Spotting abnormal behaviour and unknown threats
The increasing number, variety, speed and severity of cyber attacks calls for a new line of defence. While there are many signature-based solutions for protecting against known cyber attack vectors, the key gap is identifying threats for which no signature has yet been isolated. Better defences are also needed to protect against attacks involving credential changes after spear phishing. To minimize losses, we must detect and stop threats based on the abnormal behaviours they exhibit in the network, as they occur on a real-time basis. To prevent losses, we must predict and stop as many threats as possible during the reconnaissance period, before signatures are codified, and before data is infiltrated.
Different machine learning works to harvest actionable behavioural insights from huge streams of data traffic, including: a) Self-calibrating models that recalibrate constantly changing distributions of normal peer behaviour with every transmission and score anomalies for extent of deviation, and b) Self-learning analytics, which improve with each resolved alert and associated transactions. The above two methods enable streaming models to better spot threats and build an ever-clearer picture of the typical behaviour of individual entities. They also help minimize false positives to avoid unnecessary alerts — a top challenge for many organizations, according to recent research by the Ponemon Institute. Too many false positives and lack of granular alert/event ranking prevent cybersecurity teams from prioritizing review of the most serious cases and rapidly stopping the anomalous traffic triggering them. With large organisations generating tens or hundreds of thousands of alerts per day, prioritisation and actionable insights are key to security.

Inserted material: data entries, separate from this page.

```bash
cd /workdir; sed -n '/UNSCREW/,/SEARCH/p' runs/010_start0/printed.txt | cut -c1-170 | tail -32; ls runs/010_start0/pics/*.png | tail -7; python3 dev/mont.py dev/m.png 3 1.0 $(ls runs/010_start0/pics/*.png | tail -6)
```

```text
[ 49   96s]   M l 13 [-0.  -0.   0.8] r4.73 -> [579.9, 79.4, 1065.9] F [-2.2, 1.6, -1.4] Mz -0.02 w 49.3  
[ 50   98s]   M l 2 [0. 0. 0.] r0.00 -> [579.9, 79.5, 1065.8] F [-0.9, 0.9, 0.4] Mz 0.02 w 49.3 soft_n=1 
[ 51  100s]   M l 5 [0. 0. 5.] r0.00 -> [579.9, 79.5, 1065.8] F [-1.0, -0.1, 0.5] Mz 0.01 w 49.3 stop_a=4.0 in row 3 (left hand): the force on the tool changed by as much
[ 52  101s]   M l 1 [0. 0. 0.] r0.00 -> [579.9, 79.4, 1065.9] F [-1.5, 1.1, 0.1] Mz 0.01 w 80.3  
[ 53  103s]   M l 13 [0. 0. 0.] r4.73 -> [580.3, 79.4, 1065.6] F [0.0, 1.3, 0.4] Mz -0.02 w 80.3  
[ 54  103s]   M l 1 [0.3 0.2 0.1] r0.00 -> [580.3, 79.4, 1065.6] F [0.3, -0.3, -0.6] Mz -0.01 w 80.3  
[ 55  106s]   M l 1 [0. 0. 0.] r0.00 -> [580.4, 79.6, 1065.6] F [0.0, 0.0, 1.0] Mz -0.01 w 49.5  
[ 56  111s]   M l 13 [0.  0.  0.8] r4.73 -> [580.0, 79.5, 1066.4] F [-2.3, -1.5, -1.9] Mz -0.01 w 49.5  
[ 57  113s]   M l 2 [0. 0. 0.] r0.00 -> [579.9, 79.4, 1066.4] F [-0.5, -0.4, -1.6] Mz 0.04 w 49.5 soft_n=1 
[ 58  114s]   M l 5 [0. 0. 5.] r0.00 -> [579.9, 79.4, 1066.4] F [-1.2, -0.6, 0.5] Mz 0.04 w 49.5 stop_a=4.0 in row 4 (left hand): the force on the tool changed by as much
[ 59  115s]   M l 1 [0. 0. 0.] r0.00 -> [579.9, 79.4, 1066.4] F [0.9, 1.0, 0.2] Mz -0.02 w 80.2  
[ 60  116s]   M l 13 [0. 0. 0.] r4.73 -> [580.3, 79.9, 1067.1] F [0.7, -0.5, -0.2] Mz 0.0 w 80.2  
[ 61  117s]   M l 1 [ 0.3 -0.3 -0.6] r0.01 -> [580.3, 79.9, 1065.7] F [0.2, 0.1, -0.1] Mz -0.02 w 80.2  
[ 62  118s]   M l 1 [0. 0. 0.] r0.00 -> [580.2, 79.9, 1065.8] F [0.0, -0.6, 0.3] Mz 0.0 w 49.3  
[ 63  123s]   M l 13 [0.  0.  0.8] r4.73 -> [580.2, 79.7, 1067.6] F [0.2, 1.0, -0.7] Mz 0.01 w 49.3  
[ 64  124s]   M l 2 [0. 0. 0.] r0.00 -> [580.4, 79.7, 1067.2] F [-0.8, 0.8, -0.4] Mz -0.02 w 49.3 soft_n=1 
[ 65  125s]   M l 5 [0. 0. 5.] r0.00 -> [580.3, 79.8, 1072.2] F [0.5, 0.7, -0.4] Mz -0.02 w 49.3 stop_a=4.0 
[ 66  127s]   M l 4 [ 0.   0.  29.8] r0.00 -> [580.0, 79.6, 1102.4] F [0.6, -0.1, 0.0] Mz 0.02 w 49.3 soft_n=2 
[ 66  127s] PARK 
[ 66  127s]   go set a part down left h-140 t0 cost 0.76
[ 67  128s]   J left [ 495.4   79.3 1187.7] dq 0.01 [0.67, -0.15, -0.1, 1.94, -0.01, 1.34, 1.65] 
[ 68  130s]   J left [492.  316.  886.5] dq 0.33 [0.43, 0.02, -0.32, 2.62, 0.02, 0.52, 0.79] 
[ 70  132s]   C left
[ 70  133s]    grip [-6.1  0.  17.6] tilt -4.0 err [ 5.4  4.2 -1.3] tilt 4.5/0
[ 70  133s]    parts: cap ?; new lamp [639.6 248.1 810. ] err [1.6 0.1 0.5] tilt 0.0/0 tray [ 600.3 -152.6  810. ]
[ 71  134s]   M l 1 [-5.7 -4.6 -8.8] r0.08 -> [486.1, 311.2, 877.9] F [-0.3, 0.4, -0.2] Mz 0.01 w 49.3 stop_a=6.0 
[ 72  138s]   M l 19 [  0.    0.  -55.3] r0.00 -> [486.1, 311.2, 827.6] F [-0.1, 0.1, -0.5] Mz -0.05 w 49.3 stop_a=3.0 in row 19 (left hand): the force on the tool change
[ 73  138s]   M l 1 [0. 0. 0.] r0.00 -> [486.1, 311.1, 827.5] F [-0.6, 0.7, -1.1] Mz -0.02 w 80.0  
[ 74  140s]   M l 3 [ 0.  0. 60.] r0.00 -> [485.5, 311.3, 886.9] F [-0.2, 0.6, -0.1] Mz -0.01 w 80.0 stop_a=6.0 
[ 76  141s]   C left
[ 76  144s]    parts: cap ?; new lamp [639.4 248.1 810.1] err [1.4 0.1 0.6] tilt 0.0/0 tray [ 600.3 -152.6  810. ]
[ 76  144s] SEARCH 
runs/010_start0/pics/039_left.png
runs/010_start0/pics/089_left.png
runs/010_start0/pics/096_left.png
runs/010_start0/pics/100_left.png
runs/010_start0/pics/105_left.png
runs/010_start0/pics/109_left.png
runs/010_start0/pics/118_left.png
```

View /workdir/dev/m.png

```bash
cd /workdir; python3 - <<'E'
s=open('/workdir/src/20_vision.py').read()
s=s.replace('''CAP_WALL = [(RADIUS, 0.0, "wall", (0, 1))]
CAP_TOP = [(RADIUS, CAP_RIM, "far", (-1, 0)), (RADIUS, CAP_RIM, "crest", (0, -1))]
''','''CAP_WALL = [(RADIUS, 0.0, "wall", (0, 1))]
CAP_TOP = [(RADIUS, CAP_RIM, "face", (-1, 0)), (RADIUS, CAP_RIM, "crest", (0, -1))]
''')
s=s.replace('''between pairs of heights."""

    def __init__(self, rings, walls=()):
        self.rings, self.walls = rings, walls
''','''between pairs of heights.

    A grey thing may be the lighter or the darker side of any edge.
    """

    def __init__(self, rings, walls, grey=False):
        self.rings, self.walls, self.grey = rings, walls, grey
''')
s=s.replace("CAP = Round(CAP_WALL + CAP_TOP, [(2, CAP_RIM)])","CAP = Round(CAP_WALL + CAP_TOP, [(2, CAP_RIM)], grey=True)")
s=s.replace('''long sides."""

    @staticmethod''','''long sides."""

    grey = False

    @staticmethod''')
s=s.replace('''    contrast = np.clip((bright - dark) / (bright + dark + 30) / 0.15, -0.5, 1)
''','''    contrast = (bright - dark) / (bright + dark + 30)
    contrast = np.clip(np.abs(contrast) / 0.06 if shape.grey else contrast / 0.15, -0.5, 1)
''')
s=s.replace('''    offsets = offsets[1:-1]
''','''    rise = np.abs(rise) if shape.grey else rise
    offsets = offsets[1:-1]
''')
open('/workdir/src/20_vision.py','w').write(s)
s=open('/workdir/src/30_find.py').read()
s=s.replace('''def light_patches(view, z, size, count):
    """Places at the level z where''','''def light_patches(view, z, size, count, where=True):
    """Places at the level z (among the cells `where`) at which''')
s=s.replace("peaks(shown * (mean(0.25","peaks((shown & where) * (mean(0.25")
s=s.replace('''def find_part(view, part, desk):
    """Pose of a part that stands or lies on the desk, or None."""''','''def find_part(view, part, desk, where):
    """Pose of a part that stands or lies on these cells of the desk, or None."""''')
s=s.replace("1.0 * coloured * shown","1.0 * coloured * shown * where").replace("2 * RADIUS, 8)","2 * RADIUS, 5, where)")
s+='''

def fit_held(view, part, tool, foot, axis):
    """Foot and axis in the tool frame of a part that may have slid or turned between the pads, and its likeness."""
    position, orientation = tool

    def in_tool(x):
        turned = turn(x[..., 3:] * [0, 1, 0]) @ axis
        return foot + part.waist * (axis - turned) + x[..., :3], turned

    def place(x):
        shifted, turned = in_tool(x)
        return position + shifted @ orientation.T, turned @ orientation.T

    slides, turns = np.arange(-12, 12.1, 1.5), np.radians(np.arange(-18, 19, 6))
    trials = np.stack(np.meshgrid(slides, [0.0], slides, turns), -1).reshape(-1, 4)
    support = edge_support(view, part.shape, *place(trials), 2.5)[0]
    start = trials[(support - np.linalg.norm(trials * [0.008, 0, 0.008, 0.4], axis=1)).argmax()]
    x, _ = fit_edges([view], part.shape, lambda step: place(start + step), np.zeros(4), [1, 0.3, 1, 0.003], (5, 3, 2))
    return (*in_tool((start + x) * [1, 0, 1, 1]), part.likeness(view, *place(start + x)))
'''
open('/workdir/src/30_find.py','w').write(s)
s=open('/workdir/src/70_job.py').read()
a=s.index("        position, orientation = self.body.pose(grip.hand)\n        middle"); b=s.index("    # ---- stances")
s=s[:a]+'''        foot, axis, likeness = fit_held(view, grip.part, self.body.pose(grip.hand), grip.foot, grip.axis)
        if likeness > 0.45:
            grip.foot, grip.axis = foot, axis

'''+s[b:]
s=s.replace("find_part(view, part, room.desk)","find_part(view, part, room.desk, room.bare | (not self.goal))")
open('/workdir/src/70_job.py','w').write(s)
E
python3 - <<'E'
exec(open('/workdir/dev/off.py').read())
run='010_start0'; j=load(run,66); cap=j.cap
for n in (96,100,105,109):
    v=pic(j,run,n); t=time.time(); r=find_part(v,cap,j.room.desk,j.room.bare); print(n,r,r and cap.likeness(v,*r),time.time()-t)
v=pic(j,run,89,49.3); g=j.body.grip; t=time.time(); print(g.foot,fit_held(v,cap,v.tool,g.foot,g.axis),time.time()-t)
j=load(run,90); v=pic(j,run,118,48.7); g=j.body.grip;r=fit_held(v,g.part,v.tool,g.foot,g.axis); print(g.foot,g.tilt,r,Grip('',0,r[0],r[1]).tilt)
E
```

The underpinning technology is based on the proven, self-learning streaming analytics for fraud defence in the banking sector. Fraud detection analytics and real-time fraud scoring software are used by the majority of banks worldwide to protect high-volume, high-value transaction streams from fraud losses and the negative customer impacts associated with compromised financial accounts. Because fraudsters frequently change tactics to evade bank defences, it’s essential for fraud detection to rapidly identify continually evolving threats — a clear parallel to the challenge faced in today’s cyber threat detection and the
primary reason why signature-based methods are insufficient.
Closing the discovery gap
There’s been much concern about the time lapse between cyber attack and discovery. Recently that gap has narrowed, but the percentage of data compromises occurring in days or less is still more than twice the percentage of breaches discovered within that time window. Moreover, according to the Verizon 2015 Data Breach Investigations Report, in 60 percent of cases, compromise occurs within minutes.As discussed earlier, many of these attacks are not caught because cyber criminals slightly modify malicious software to get by systems looking for the “signature” characteristics of known threats. Or they may compromise credentials through spear phishing.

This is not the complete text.